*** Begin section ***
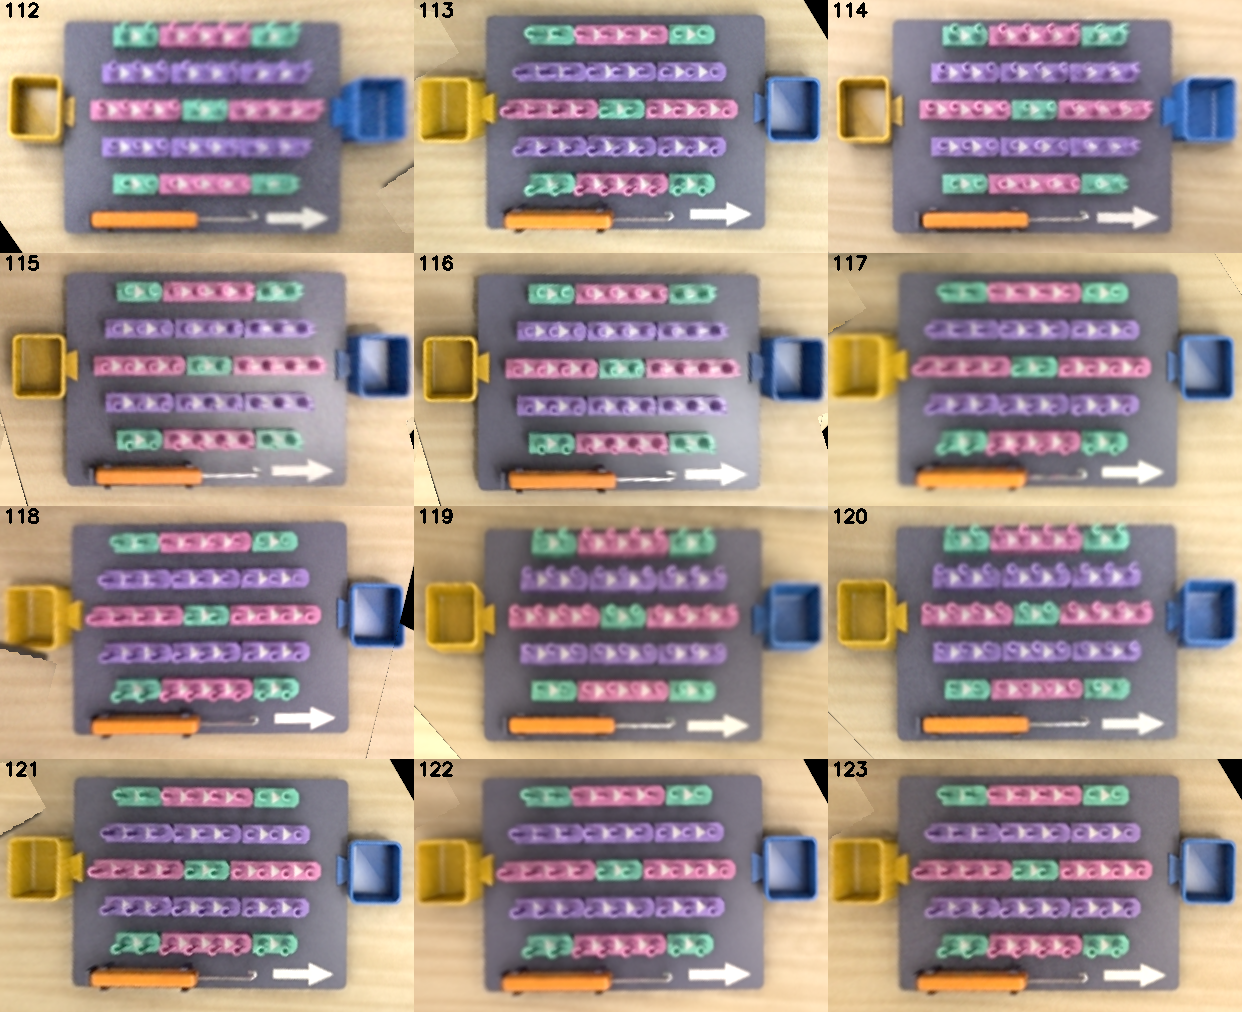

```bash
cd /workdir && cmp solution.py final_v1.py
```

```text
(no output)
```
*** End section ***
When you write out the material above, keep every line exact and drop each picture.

```bash
cd /workdir && cmp solution.py final_v1.py
```

```text
(no output)
```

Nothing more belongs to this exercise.